"Охота и охотничье хозяйство" № 2, 2009

РУССКИЕ ПИСАТЕЛИ – ОХОТНИКИ

ИВАН СЕРГЕЕВИЧ ТУРГЕНЕВ (1818-1883)

Варвара Петровна Лутовинова, мать будущего писателя, в 26 лет стала наследницей грандиозного состояния: 5 тысяч крепостных душ только в орловских имениях, 600 тысяч рублей капитала, 60 пудов столового серебра в одной усадьбе Спасское. А вскоре из расквартированного в Орле полка для закупки лошадей в поместье нагрянул лихой гусар Сергей Тургенев. Для сутуловатой некрасивой хозяйки его появление стало подарком судьбы: офицер буквально утонул в пышных перинах и реках самого дорогого французского вина, был закормлен медом и экзотическими фруктами из домашней оранжереи. Гордый, но бедный гусар был на шесть лет моложе старой девы-миллионерши и не устоял под ее напором и хитростью.

Ване Тургеневу едва исполнилось четыре года, когда отец в чине полковника ушел в отставку, и всё семейство (у Вани было два брата) отправилось в путешествие по Европе: Берлин, Карл-сбад, Берн, Цюрих, Париж. Тургеневых сопровождала свита из приживалок, слуг и домашнего доктора А. Е. Берса, будущего тестя Льва Толстого. Не этот ли факт через много лет стал причиной тайной, а иногда и явной неприязни двух писателей? Как бы то ни было, но взаимной любви между родителями Ивана Тургенева окружающие не замечали.

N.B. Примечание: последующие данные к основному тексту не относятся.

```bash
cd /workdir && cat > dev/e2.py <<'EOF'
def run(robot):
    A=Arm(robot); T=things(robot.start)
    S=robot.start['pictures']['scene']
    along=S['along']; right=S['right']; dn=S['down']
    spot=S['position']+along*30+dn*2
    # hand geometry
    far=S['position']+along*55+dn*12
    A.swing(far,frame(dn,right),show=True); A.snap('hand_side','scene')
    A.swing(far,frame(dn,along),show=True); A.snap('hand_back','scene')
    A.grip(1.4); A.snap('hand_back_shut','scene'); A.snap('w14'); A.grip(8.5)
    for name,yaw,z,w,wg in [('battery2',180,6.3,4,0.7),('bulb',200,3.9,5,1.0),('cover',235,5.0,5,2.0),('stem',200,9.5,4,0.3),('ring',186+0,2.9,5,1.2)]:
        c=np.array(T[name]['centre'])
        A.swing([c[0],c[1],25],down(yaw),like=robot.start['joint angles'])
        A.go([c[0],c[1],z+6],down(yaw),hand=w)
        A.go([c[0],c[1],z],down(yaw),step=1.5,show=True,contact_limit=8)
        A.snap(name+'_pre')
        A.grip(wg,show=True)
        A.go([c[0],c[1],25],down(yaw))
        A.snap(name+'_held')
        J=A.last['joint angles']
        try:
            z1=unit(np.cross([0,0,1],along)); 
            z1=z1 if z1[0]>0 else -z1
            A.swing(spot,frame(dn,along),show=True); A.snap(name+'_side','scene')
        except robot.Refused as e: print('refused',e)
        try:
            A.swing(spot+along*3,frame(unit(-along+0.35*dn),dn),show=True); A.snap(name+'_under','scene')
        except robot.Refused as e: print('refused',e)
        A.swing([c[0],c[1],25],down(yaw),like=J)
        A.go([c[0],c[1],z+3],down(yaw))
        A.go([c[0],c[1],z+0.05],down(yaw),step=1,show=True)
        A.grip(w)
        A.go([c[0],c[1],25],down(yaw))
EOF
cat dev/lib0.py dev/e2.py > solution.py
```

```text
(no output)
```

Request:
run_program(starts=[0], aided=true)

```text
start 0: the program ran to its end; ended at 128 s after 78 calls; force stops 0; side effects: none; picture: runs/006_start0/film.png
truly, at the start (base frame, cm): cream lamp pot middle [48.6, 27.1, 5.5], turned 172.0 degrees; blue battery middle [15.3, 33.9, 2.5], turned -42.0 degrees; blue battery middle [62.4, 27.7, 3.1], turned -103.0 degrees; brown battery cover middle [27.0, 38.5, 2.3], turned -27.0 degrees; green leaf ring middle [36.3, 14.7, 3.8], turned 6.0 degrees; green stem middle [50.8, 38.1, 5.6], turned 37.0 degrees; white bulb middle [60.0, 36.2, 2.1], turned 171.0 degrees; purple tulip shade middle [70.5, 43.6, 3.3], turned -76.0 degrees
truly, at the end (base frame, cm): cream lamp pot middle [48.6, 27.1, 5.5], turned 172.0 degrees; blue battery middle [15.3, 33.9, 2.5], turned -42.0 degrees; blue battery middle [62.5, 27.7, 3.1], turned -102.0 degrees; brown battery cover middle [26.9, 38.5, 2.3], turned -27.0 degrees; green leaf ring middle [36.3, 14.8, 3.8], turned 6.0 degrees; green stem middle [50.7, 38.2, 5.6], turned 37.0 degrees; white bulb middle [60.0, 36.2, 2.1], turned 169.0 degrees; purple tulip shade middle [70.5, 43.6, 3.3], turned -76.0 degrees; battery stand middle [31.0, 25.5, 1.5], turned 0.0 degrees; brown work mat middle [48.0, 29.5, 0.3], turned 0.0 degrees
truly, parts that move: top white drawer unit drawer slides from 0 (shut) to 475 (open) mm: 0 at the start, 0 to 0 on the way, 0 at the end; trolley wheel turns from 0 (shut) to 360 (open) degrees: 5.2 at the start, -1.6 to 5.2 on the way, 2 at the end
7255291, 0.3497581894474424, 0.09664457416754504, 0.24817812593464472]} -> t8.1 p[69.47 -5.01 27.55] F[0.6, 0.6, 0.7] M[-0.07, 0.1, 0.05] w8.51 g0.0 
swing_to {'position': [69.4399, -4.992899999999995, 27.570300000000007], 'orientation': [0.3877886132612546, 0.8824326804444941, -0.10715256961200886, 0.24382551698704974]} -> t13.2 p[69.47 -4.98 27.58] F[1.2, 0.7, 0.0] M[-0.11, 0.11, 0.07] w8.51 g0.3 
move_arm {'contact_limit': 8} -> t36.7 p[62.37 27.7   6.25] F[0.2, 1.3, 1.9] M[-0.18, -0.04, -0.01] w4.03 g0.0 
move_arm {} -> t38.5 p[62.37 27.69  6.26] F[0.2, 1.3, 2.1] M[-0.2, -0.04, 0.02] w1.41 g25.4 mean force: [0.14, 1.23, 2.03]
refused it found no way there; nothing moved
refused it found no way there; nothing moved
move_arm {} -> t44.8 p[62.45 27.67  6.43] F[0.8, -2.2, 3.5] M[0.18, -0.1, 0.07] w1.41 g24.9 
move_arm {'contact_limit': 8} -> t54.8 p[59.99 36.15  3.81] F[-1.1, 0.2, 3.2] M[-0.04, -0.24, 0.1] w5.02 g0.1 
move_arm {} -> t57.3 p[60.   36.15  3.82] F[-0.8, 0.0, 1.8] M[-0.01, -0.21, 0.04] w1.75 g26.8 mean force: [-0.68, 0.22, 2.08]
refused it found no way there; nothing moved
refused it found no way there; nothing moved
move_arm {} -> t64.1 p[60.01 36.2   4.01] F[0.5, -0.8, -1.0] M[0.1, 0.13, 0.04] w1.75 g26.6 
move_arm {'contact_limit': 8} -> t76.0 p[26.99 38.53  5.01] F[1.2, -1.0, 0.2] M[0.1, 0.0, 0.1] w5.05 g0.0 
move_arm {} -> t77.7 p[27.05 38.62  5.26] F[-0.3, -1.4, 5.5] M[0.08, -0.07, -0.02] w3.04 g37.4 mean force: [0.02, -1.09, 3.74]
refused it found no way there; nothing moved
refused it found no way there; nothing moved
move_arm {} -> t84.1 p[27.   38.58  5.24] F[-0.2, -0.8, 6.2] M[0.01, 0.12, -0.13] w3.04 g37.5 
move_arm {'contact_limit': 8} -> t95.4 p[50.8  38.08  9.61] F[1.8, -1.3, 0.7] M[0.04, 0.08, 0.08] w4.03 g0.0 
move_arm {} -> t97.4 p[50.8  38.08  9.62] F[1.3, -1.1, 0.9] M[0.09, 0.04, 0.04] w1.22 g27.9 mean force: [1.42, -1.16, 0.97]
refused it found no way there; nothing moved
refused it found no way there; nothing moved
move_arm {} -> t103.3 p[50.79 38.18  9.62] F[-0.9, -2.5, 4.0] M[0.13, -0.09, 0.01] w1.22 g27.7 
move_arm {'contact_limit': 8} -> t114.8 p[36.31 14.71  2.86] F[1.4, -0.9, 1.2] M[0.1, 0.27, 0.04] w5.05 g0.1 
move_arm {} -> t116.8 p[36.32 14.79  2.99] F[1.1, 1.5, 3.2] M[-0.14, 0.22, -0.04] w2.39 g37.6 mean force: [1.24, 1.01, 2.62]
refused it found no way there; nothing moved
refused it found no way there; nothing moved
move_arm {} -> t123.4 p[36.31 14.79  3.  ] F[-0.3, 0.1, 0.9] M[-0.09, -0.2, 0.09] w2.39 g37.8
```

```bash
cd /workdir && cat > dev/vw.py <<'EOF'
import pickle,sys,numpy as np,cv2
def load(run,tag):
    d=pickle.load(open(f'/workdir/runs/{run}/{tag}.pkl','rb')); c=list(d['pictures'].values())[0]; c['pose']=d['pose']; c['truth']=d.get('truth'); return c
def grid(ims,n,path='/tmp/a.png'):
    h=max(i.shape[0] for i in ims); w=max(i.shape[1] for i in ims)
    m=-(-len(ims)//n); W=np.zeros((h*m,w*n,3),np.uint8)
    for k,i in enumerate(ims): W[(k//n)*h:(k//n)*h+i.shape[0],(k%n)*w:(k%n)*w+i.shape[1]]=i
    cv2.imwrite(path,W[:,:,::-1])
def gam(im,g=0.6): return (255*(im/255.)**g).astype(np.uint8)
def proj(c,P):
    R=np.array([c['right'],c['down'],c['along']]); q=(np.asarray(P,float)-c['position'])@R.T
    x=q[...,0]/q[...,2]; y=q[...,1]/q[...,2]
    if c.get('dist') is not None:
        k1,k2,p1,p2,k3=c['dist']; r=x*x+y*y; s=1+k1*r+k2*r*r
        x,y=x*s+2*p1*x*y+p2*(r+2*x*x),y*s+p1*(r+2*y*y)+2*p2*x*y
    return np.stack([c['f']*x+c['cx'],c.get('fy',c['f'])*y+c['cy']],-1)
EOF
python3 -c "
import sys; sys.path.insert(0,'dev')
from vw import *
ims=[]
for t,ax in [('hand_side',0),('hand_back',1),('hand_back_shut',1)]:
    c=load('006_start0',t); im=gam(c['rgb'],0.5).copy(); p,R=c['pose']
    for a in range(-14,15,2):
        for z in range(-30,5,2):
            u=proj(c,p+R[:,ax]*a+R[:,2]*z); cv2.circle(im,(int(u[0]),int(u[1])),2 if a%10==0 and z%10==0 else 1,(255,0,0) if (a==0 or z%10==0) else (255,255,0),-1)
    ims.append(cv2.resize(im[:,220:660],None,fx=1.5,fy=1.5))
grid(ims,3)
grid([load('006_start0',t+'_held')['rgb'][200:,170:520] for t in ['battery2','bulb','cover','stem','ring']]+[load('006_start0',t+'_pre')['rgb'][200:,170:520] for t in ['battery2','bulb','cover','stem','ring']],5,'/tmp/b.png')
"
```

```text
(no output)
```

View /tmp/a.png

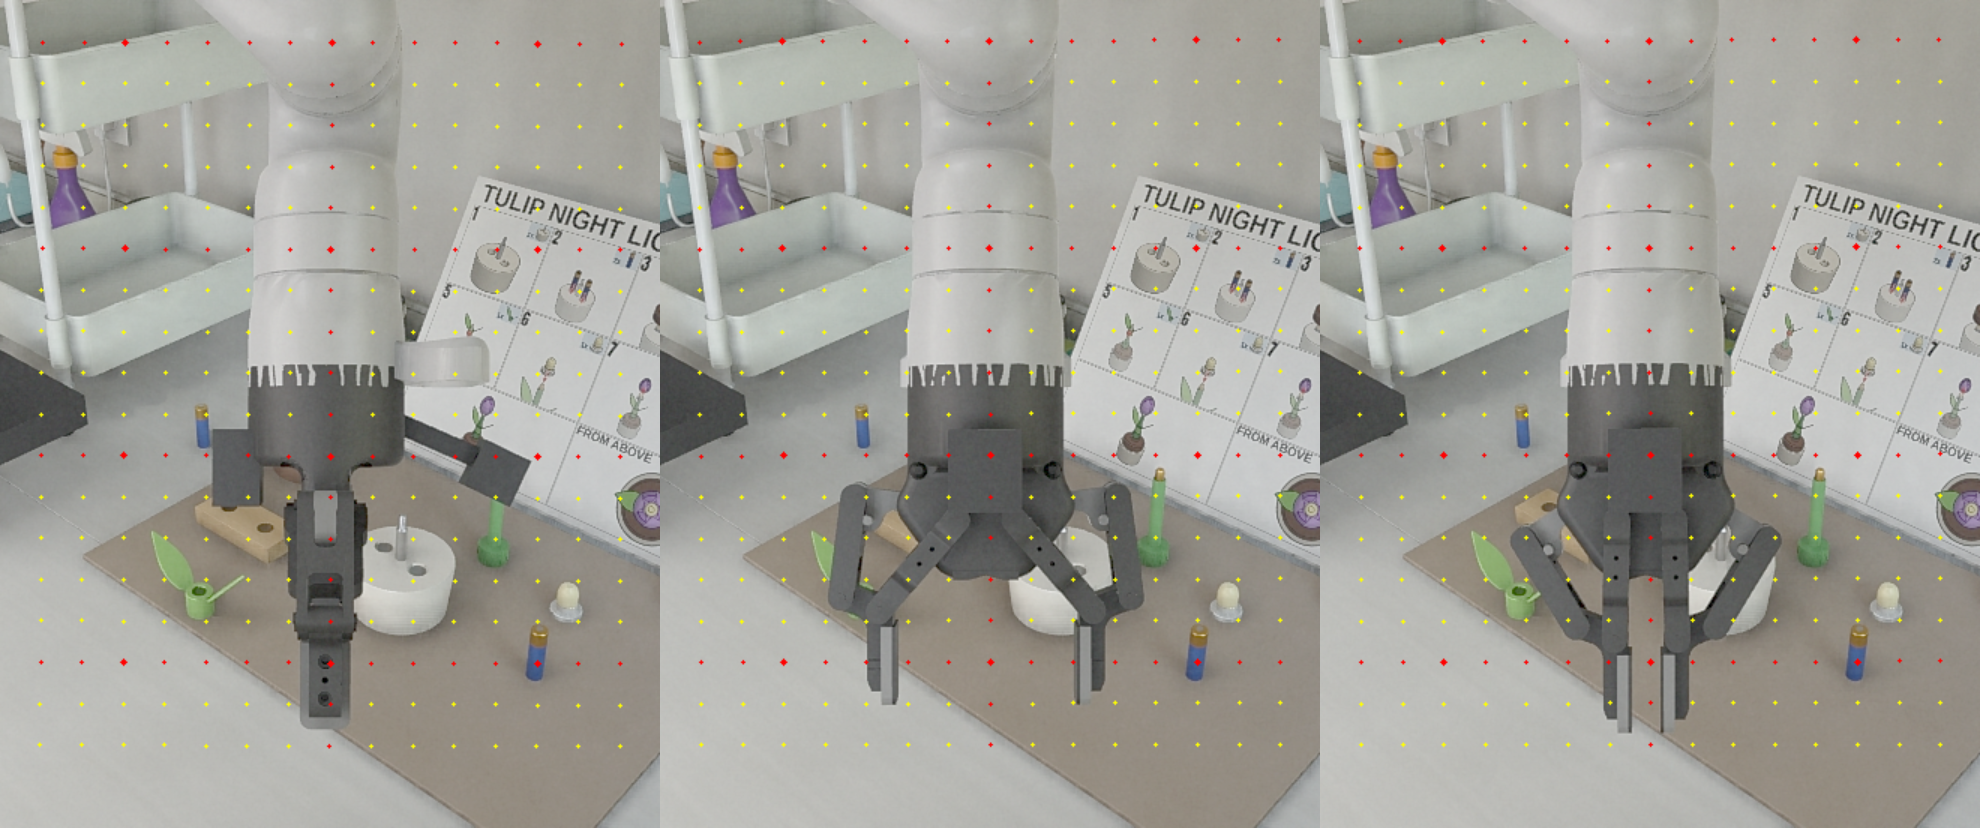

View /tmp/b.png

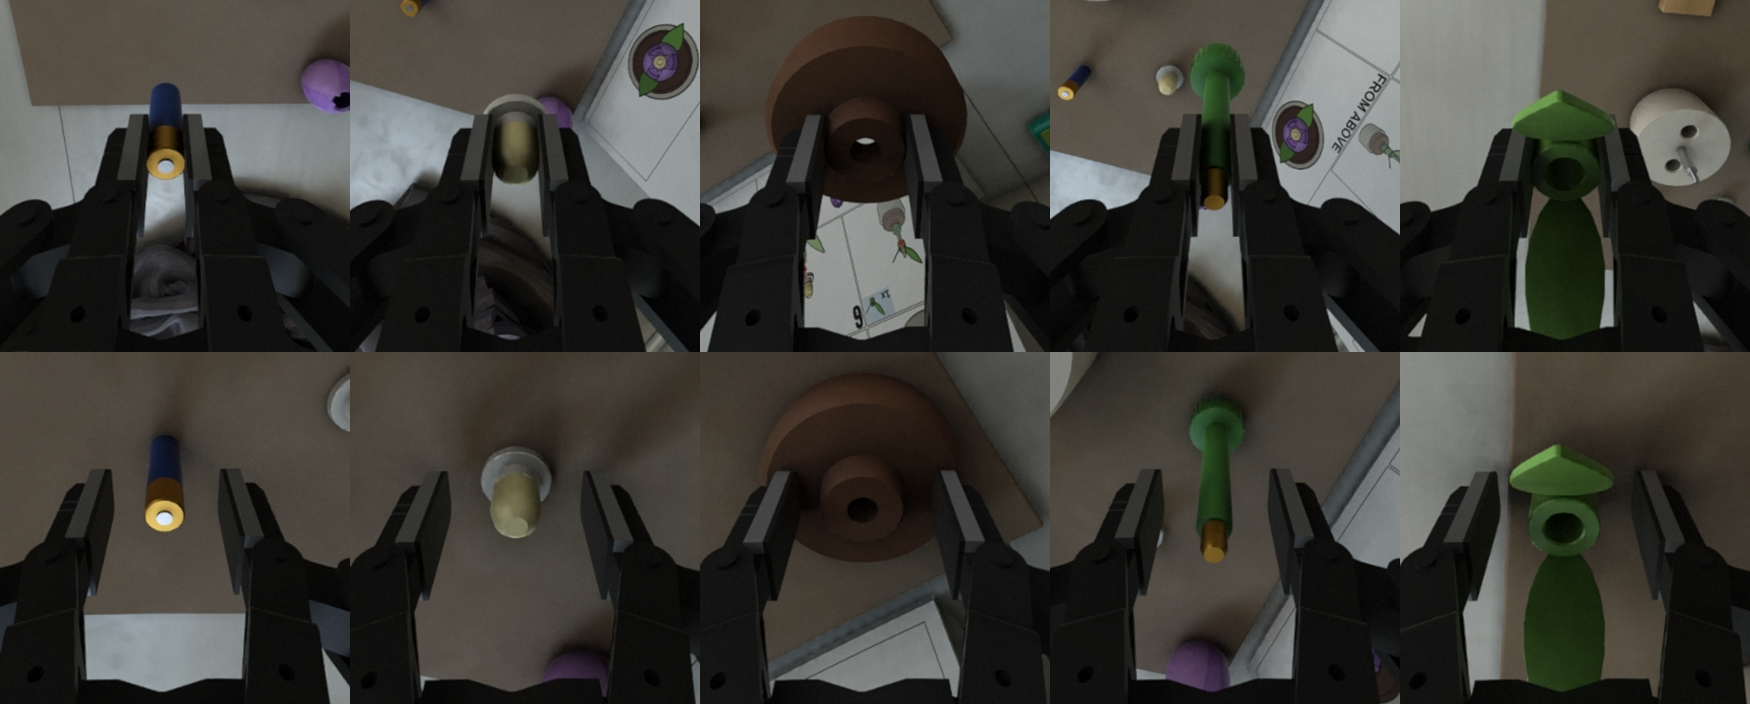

В 1827 году Тургеневы купили в Москве дом на Самотеке. Определив сыновей в престижный частный пансион Вейденгаммера, Варвара Петровна на два года уехала за границу для лечения и ухода за тяжелобольным мужем. Распростившись с суровым материнским воспитанием, Ваня Тургенев учился поначалу ни шатко ни валко, хотя еще в Спасском бойко говорил и читал на трех европейских языках, - усадьба кишела гувернерами и гувернантками всех мастей и народностей. Да что там гувернеры, если досуг хозяев и гостей скрашивали крепостные балерины-актрисы и собственный оркестр!

Летние вакации-каникулы Тургенев непременно проводил в Спасском, и его воспитанием занимался дядя Николай Тургенев, признанный в округе знаток лошадей и охотничьих собак. Мелкотравчатый охотник дядя Николя стал прототипом добродушного помещика Чертопханова в «Записках охотника». Любопытно, что мать Вани, смотревшая раньше на охотников как на лоботрясов, вдруг прониклась увлечением сына и даже получала огромное удовольствие во время травли зайцев собаками.

После учебы в Московском и Петербургском университетах Тургенев продолжает образование в Берлине, путешествует по Швейцарии. Пишет домой о впечатлениях. К тому времени отец уже умер, на письма отвечала Варвара Петровна: «Ты так засмотрелся чужеземных видов, что мы не видим в тебе более охотника... Наняли двух егерей. Наполь твой очень похудел, но, верно, будет славная собака. Да только не могу ласкать, слюняв очень». И еще, следом:«По нас дело другое грустить, а по России грустить, любуясь на Швейцарию, это видно, что ты конопляничек — домосед... Слышал ли ты где выстрел? Твоя любимая охота была охотиться. А мы-то, по милости твоего Наполя, в дичине можно бы зарыть не только нас, а и Спасский домик. Я тебе писала, что дичины было и есть даже в самом Спасском». После страшного пожара в имении сгорело почти всё добро, уцелело немногое, но мать спешит обрадовать сына в письме, что его любимое ружье спасли, вынесли из огня.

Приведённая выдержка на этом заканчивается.